Much Ado About Nothing by Alfred Elmore, 1848. Image: Public Domain.

‘Much Ado About Nothing’ was written in 1598-99.  It is one of Shakespeare’s comedy plays, which means that the main characters enjoy a happy ending.  

In that sense, the word ‘comedy’ has changed over time, because now it’s understood to mean a text that is designed to make the audience laugh. There is plenty of humour in this play, though, as it was written purely to entertain and amuse the Elizabethan audiences. 

While it’s all about the entertainment, the play does explore some key ideas in ways that are designed to make the audience consider or contemplate those concepts for themselves. 

The play revolves around the challenges encountered by several couples who are in love but face various challenges in their personal lives that threaten their happiness and wellbeing. The ways in which different people respond to those conflicts and complications are well worth thinking about, because relationships are always challenged by problems of one kind or another. As Shakespeare observed in ‘A Midsummer Night’s Dream’, “the course of true love never did run smooth”, an epithet which is demonstrated with profound clarity in ‘Much Ado’.  

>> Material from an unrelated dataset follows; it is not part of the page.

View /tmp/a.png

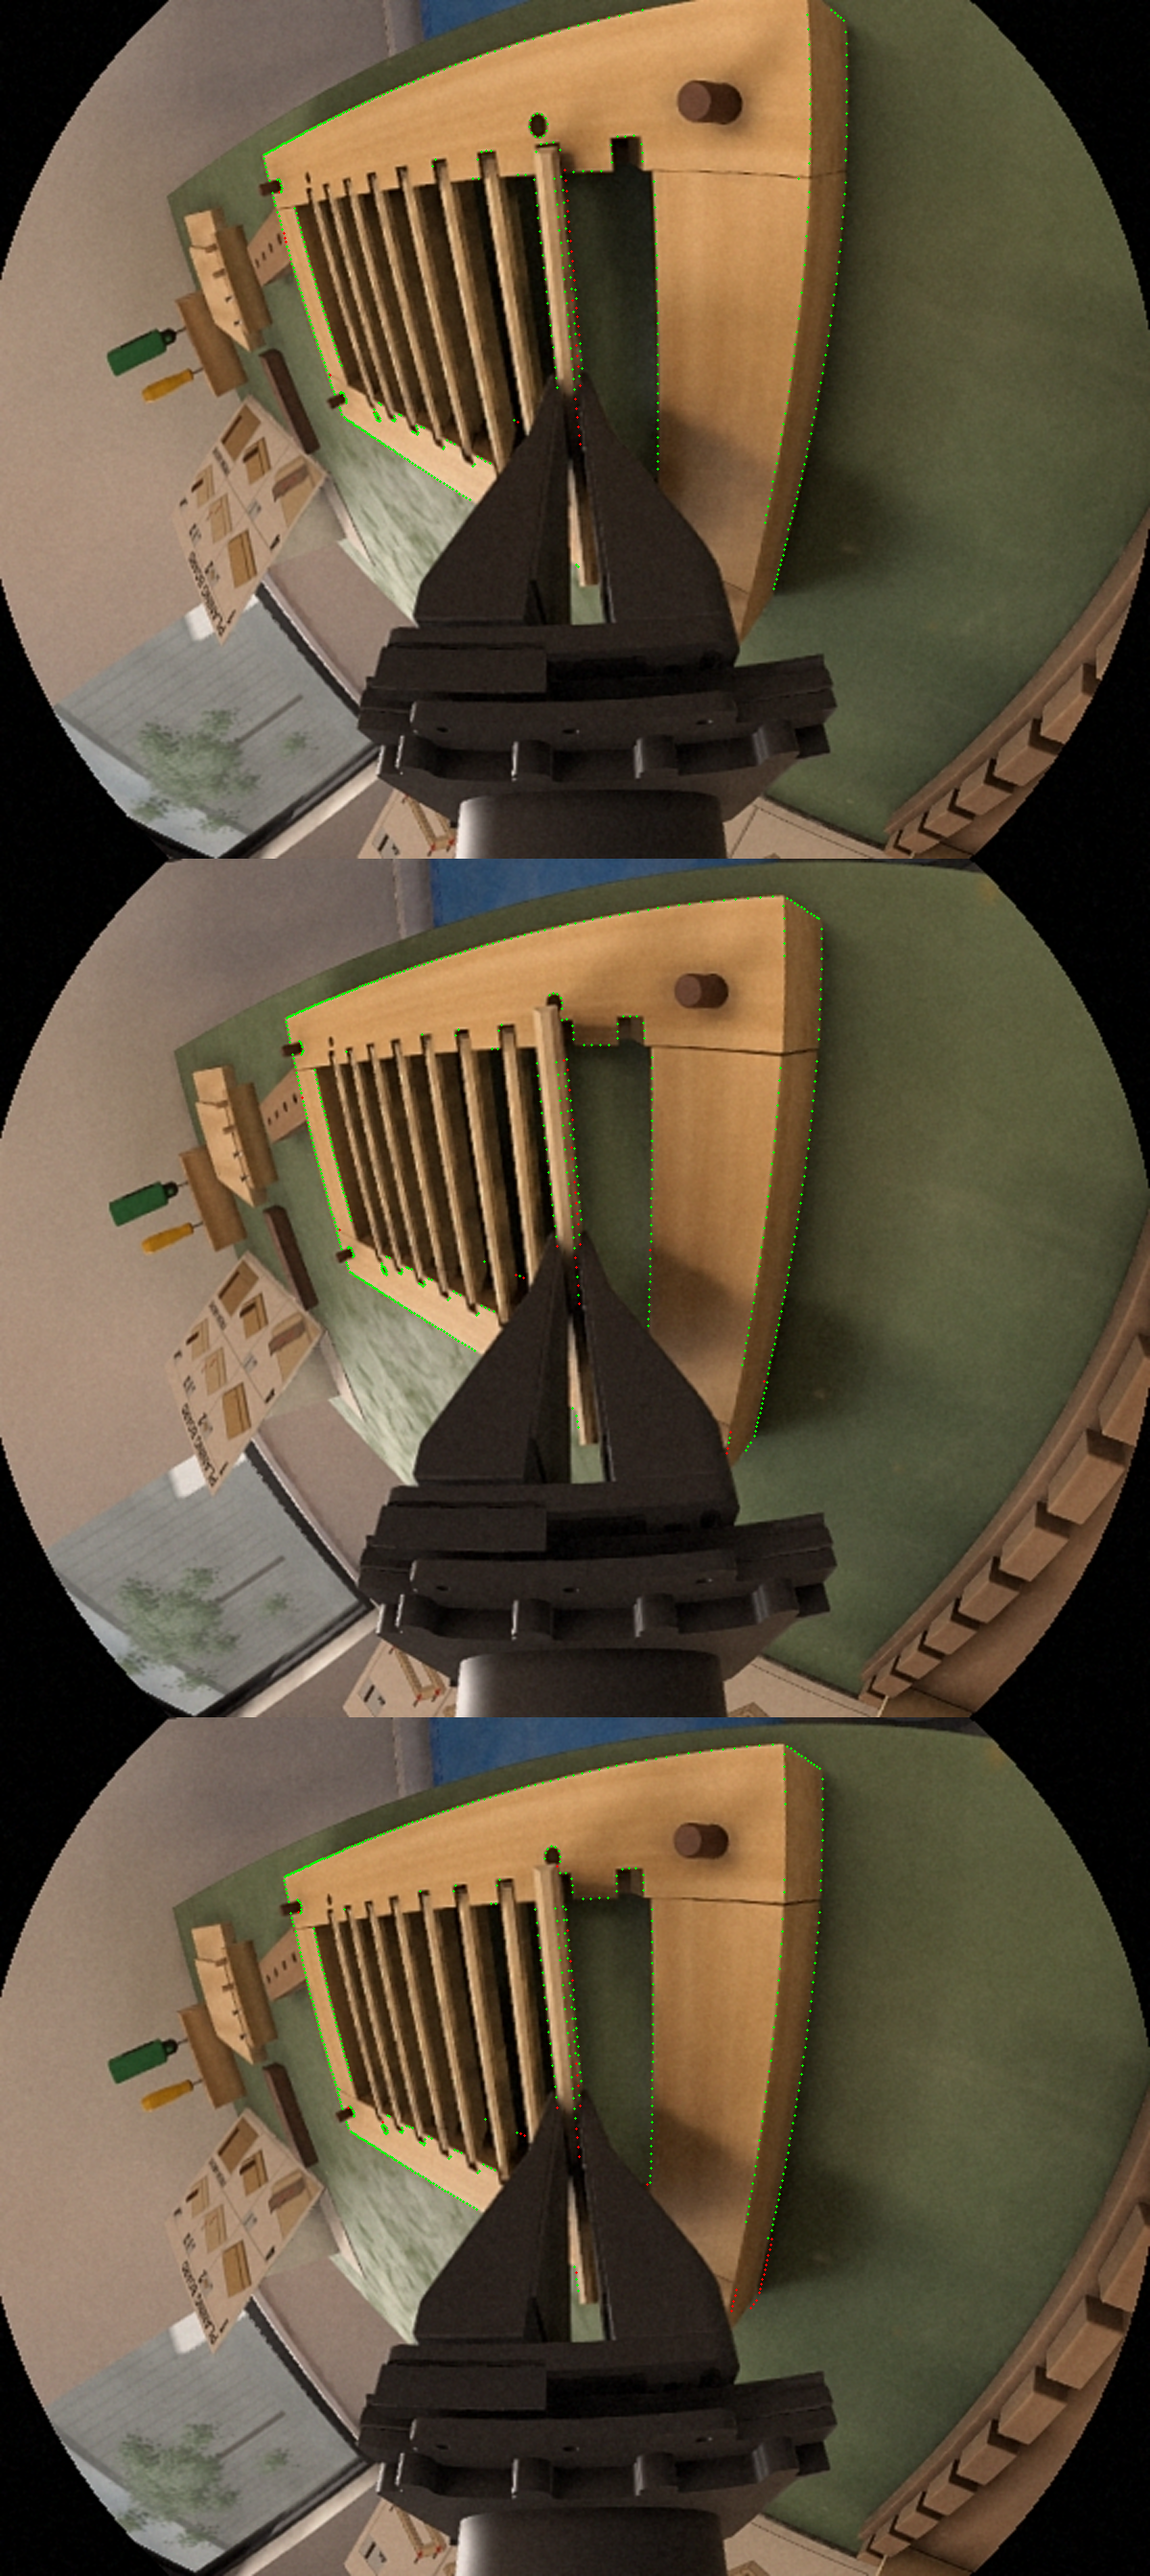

Questions of commitment, trust, belonging, family dysfunction, hatred and revenge all emerge in this play, seamlessly woven into and underpinning the plot and the responses of the characters. 
It is those timeless ideas that enable audience five hundred years later to still appreciate and relate to Shakespeare’s plays even though the language and many elements of our society have evolved since then. Shakespeare really was a master of exploring and portraying human nature at its best and its worst.

In contrast to those more serious ideas, one of the things I enjoy most about this play is the wit and banter between Beatrice and Benedick. They’re crazy about each other, but spend most of their time insulting and taunting each other because neither one knows that other is crazy about the other. In that way, theirs is an unconventional romance because there’s no formality, no swooning, and no overly sentimental conversations. They’re far more likely to be saucy or sarcastic than sickly sweet. 

Dogberry is hilarious in his frequent mangling of the language and the way he continually bungles his job as the constable despite his pretentiousness and high opinion of himself. He is entirely inept and ridiculous, providing some welcome comic relief during the more emotionally intense phase of the play. 

I also enjoy the way in which Shakespeare uses the characters and events of this play to make fun of the stereotypical romances that occurred in many popular plays and stories of the time, adding another level of wit and engagement to this play. I do love a bit of snarky, subversive humour, especially when it comes to the tropes of the genre of romance. 

As with all good Shakespeare plays, there are a couple of characters we can enjoy hating on. Don John, in a perpetual bad mood, seems determined to make everyone else suffer, just because things haven’t always gone his way. His selfish dudgeon may be as annoying to the audience as it is to the rest of the characters, but his blatant disregard for Hero makes him despicable. 

I also harbour significant dislike for Claudio and Leonato because they never even stop to consider that Hero might be innocent of the accusations levelled against her. For two men who love her – albeit in different capacities –  they have a mighty strange way of showing it. They don’t give her any credit for honesty or integrity: instead, they both default to outright condemnation.  The fact that Claudio delivers his judgement with such vengeance puts him right into my “love to hate” group with Don John. 

Finally, I can’t help but love a play that can get so much mileage out of a line like “hey, nonny nonny!”